カードの普及率は、わずか20人に1人。大半の人が使い道さえ知らないまま、住基ネットがフェードアウトする。ここで責任のありかを明らかにしておかなければ、マイナンバーも同じ道をたどる。
何の役にも立たなかった
「私は'07年頃、総務省の住基ネット普及促進担当者に呼び出されたことがありました。一向に普及しない住基ネットについて、批判的な記事を書いたからです。
そこで先方が『頭ごなしに批判するのはどうかと思う』『住基ネットは国民の役に立つ』と言うので、『そんなにいい制度なら、当然あなたたちは全員、住基カードを持っているんでしょうね』と聞いたら、室長以下、その場にいた担当者が誰一人持っていなかった」
こう述懐するのは、行政とITの取材に長年携わってきた、ジャーナリストの佃均氏だ。
昨年12月22日、住民基本台帳ネットワーク(住基ネット)のカード更新手続きが、誰にも顧みられることなく終了した。

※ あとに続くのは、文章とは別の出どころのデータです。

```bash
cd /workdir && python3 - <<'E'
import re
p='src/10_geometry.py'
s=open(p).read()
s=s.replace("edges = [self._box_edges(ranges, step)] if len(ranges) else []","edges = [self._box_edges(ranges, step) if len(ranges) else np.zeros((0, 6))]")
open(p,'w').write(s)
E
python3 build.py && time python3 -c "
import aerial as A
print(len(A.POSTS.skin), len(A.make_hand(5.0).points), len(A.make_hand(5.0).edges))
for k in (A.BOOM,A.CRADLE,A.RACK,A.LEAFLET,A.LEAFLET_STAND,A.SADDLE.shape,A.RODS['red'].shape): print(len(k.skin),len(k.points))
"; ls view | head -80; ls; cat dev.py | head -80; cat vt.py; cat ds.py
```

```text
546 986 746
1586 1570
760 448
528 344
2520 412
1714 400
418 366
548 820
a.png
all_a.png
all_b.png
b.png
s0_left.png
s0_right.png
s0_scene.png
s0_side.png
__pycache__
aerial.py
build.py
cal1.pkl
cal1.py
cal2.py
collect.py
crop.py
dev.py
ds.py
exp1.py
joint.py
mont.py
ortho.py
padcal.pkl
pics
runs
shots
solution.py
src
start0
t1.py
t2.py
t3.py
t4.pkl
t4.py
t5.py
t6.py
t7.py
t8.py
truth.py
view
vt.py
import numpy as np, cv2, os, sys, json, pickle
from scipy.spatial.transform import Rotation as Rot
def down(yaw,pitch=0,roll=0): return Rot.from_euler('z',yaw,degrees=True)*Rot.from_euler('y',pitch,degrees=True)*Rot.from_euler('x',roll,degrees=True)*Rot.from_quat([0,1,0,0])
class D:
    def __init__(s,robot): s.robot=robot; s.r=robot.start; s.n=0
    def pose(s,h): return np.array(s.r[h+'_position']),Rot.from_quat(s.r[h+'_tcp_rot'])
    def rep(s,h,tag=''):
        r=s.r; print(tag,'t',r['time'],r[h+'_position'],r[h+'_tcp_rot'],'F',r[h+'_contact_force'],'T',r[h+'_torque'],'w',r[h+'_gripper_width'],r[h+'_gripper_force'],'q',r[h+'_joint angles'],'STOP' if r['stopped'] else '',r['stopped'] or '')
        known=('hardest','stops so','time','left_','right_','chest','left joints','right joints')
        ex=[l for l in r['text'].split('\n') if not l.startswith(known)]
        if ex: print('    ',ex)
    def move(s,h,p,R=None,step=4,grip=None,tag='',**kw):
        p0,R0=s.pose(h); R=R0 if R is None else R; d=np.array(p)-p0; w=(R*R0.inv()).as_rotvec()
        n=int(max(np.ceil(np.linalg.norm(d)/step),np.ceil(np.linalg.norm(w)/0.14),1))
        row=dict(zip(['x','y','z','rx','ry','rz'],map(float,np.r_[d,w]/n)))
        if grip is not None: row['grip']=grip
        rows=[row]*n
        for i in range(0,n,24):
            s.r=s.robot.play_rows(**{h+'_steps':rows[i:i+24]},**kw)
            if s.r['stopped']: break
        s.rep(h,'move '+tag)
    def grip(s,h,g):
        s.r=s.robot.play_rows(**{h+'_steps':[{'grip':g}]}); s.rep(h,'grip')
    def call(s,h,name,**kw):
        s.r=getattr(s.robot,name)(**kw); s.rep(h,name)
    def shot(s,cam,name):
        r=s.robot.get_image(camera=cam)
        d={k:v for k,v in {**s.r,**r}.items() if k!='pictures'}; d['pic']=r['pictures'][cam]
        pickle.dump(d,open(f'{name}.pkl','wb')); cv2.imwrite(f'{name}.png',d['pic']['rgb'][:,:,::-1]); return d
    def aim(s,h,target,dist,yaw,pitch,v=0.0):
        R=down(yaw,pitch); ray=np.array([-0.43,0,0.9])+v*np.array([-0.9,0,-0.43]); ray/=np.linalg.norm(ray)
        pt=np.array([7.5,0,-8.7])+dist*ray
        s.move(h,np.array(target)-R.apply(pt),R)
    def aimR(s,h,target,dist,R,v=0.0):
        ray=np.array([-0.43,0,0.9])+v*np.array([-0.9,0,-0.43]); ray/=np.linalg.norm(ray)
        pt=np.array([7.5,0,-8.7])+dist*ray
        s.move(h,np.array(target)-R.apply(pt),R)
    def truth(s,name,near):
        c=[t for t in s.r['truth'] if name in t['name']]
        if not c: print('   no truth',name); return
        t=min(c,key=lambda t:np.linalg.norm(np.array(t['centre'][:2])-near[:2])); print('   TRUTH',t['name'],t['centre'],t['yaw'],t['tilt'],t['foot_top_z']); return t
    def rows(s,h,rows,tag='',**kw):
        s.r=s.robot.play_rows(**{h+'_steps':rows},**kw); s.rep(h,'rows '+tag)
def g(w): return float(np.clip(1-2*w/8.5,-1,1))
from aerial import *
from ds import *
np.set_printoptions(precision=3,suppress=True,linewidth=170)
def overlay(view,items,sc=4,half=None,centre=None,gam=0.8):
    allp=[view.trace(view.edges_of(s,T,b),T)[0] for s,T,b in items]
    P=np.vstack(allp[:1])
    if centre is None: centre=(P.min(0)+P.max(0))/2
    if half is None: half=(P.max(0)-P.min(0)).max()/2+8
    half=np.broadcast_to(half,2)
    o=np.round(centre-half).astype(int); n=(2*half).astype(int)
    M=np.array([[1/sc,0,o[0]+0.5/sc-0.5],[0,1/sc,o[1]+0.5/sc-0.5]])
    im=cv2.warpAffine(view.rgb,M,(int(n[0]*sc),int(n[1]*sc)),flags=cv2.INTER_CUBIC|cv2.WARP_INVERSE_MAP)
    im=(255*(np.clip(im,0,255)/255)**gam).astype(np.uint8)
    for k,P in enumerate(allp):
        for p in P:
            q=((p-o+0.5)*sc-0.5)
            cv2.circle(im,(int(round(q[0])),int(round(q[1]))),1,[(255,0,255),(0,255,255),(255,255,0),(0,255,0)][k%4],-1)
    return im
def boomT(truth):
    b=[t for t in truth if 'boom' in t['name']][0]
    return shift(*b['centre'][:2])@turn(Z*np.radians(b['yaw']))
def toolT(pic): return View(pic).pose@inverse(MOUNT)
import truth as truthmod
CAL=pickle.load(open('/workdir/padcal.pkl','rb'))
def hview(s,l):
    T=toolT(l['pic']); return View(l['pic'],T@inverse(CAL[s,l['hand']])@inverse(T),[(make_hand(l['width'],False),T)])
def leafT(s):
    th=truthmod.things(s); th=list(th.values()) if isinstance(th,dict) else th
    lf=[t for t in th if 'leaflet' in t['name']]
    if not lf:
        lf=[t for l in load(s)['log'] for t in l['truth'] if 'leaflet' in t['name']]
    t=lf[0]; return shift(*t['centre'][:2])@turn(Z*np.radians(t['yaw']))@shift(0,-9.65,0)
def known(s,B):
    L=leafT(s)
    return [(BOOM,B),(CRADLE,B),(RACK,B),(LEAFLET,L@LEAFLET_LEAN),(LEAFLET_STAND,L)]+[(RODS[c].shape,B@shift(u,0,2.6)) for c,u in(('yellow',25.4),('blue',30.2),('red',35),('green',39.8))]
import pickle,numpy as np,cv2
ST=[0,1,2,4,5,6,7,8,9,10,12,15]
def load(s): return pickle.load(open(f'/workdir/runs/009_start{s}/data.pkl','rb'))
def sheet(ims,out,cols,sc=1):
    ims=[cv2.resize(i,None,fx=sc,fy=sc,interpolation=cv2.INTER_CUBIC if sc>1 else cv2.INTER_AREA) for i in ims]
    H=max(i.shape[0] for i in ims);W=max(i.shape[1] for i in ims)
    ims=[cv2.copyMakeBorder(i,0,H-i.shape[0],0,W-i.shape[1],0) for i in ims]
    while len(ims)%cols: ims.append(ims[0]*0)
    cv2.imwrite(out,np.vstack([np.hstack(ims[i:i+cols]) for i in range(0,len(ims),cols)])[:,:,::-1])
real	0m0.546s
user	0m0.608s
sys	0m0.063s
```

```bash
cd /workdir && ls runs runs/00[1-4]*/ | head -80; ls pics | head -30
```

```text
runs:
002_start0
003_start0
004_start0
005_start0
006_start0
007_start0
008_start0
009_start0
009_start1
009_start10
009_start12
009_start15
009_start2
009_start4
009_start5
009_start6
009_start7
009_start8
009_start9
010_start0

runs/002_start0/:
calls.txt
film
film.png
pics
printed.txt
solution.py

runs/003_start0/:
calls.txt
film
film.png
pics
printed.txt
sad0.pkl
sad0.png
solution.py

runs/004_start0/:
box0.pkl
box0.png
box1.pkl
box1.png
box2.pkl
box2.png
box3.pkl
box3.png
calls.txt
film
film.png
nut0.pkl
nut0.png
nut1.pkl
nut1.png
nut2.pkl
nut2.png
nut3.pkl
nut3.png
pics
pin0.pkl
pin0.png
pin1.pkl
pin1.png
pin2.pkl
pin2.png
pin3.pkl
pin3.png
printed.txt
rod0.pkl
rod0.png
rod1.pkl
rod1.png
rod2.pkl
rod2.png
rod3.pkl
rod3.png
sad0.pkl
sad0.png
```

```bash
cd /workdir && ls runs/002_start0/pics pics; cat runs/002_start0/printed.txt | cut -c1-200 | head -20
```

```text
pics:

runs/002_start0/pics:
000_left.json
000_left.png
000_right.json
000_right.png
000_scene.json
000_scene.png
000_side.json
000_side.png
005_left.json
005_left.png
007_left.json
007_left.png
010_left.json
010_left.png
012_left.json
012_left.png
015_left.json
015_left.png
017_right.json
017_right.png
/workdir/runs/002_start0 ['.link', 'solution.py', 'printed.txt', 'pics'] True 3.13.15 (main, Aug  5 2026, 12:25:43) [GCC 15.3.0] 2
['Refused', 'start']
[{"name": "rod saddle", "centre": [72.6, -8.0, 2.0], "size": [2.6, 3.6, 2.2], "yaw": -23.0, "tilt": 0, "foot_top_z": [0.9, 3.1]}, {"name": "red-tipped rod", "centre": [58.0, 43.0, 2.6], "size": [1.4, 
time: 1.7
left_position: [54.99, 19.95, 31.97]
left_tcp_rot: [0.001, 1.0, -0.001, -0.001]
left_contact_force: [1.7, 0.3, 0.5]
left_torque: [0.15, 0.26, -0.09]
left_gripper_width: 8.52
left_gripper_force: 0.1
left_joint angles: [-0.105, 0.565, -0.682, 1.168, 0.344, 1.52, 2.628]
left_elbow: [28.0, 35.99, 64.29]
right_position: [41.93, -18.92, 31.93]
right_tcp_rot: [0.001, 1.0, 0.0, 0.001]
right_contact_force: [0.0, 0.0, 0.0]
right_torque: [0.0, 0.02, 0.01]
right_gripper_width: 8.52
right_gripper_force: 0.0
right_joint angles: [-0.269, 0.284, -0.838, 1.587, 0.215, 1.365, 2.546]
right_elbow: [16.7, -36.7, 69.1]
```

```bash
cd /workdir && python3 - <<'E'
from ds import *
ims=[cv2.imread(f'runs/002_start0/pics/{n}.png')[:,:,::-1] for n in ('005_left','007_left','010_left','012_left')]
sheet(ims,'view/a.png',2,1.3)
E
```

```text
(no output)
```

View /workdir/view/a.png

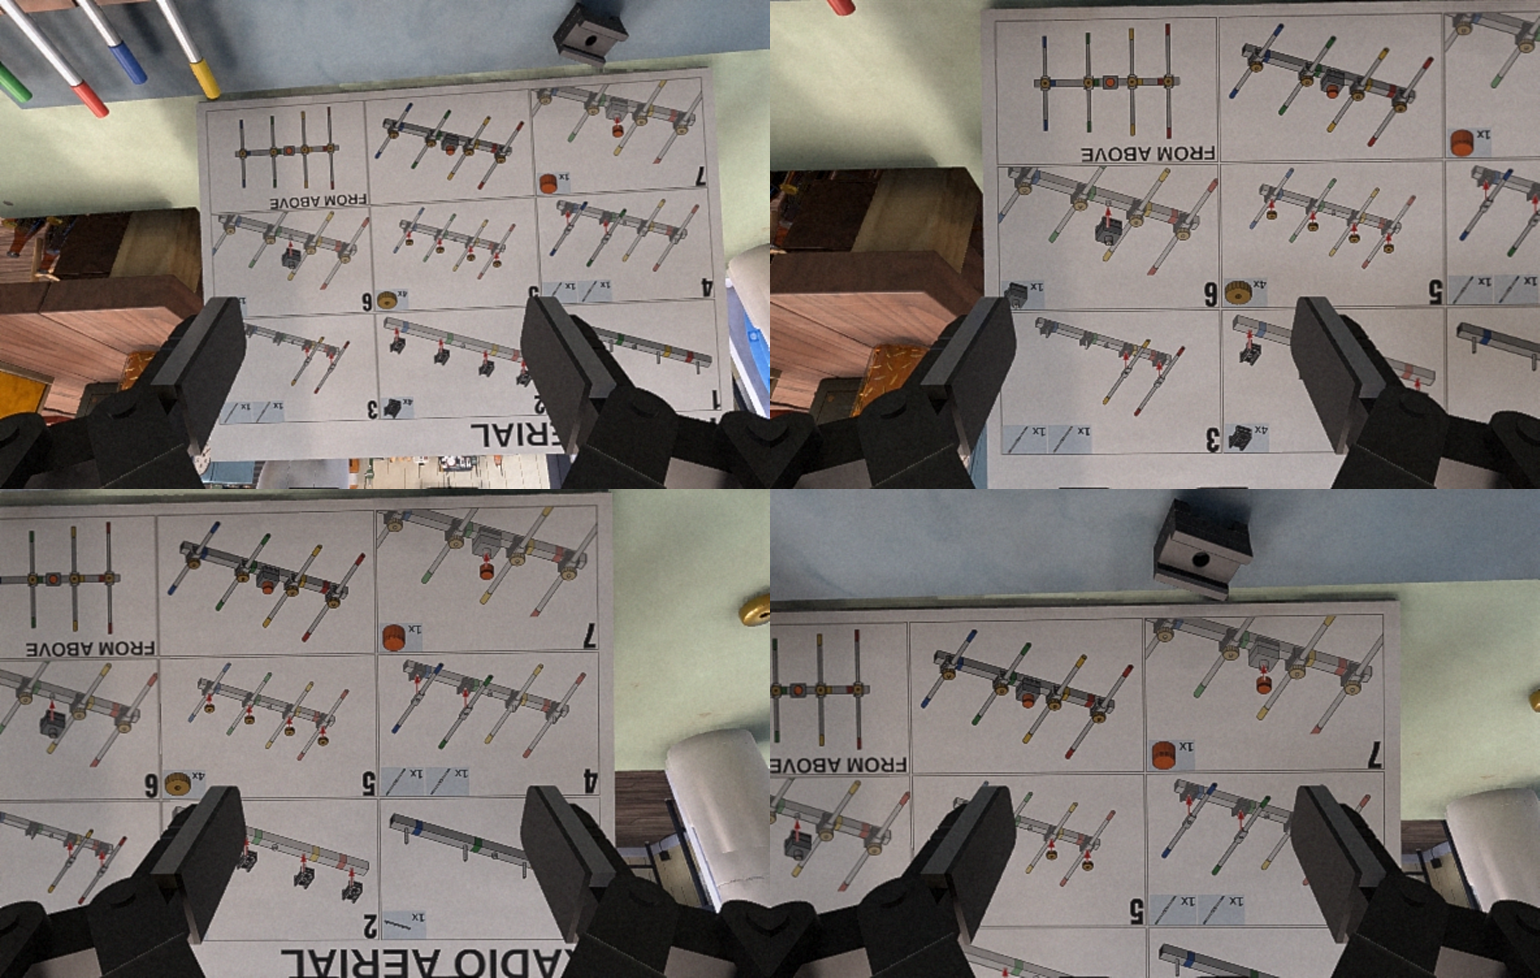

'02年8月の稼働開始から13年あまり。発行された住基カードは累計920万枚だが、紛失などを除く有効発行数は710万枚で、カードを持っているのは全国民のわずか5・5%にすぎない。発行済みの住基カードは、有効期限いっぱいは使えるが、随時マイナンバーカードに置き換えられてゆく。
ある総務官僚が言う。
「住基ネットに費やされた税金の額は、『公式発表』では、システム構築の初期費用に約400億円、毎年の運営維持費が約130億円。合算すると、13年間で2100億円ほどとされています。
しかし実際には、当時全国で約3000強あった各地方自治体でも、それぞれ1000万〜2000万円ほどの初期費用と、年間数百万円の維持費がかかっています。そうした費用を合計すれば、これまでに日本中で1兆円近い税金が、住基ネットに消えていったのです」
高市早苗総務大臣は、昨年末の会見で、住基ネットがもたらしていた経済効果を「年間510億円」と答えた。
だが、せいぜい身分証程度の使い道しかない住基カードが、それほどの経済効果を毎年コンスタントに生んでいたかどうかには疑問符が付く。またそもそも、13年間で計6630億円の経済効果が本当にあったとしても、これまでの1兆円の浪費を考えれば大赤字だ。
住基ネットは、ほとんどの国民にとって必要のない欠陥制度だった。それなのに、国民の血税は粛々と、この住基ネットという「ドブ」に放り込まれ続けていたのだ。いったい、なぜなのか。